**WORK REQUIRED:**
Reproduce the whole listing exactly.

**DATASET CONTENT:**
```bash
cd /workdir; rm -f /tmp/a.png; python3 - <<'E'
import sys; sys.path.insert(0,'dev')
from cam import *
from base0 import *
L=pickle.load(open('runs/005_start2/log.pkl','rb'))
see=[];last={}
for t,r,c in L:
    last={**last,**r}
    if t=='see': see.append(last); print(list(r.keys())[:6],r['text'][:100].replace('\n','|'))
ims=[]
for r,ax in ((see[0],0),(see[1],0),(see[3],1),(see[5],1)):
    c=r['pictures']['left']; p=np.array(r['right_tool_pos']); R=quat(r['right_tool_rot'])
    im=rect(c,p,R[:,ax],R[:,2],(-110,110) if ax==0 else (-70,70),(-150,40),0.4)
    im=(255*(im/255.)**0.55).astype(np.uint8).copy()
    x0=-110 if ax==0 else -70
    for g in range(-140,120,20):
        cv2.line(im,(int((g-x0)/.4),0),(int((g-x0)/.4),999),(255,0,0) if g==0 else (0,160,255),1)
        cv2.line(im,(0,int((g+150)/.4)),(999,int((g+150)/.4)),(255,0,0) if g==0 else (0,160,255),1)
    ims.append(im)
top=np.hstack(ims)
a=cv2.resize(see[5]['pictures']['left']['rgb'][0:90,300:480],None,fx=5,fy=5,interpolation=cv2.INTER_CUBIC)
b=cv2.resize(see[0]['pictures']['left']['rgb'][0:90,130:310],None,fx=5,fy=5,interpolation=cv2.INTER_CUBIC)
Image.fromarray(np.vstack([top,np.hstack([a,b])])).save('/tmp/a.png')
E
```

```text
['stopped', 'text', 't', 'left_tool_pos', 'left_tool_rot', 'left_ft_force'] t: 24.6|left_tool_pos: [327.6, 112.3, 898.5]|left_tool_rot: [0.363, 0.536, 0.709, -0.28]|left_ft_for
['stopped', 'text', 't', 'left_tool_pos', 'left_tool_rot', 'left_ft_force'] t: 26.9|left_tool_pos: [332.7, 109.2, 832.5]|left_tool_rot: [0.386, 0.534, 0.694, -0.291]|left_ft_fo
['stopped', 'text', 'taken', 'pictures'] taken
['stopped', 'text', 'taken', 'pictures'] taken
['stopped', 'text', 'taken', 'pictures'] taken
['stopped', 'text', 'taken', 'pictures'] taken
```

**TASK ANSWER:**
```bash
cd /workdir; rm -f /tmp/a.png; python3 - <<'E'
import sys; sys.path.insert(0,'dev')
from cam import *
from base0 import *
L=pickle.load(open('runs/005_start2/log.pkl','rb'))
see=[];last={}
for t,r,c in L:
    last={**last,**r}
    if t=='see': see.append(last); print(list(r.keys())[:6],r['text'][:100].replace('\n','|'))
ims=[]
for r,ax in ((see[0],0),(see[1],0),(see[3],1),(see[5],1)):
    c=r['pictures']['left']; p=np.array(r['right_tool_pos']); R=quat(r['right_tool_rot'])
    im=rect(c,p,R[:,ax],R[:,2],(-110,110) if ax==0 else (-70,70),(-150,40),0.4)
    im=(255*(im/255.)**0.55).astype(np.uint8).copy()
    x0=-110 if ax==0 else -70
    for g in range(-140,120,20):
        cv2.line(im,(int((g-x0)/.4),0),(int((g-x0)/.4),999),(255,0,0) if g==0 else (0,160,255),1)
        cv2.line(im,(0,int((g+150)/.4)),(999,int((g+150)/.4)),(255,0,0) if g==0 else (0,160,255),1)
    ims.append(im)
top=np.hstack(ims)
a=cv2.resize(see[5]['pictures']['left']['rgb'][0:90,300:480],None,fx=5,fy=5,interpolation=cv2.INTER_CUBIC)
b=cv2.resize(see[0]['pictures']['left']['rgb'][0:90,130:310],None,fx=5,fy=5,interpolation=cv2.INTER_CUBIC)
Image.fromarray(np.vstack([top,np.hstack([a,b])])).save('/tmp/a.png')
E
```

```text
['stopped', 'text', 't', 'left_tool_pos', 'left_tool_rot', 'left_ft_force'] t: 24.6|left_tool_pos: [327.6, 112.3, 898.5]|left_tool_rot: [0.363, 0.536, 0.709, -0.28]|left_ft_for
['stopped', 'text', 't', 'left_tool_pos', 'left_tool_rot', 'left_ft_force'] t: 26.9|left_tool_pos: [332.7, 109.2, 832.5]|left_tool_rot: [0.386, 0.534, 0.694, -0.291]|left_ft_fo
['stopped', 'text', 'taken', 'pictures'] taken
['stopped', 'text', 'taken', 'pictures'] taken
['stopped', 'text', 'taken', 'pictures'] taken
['stopped', 'text', 'taken', 'pictures'] taken
```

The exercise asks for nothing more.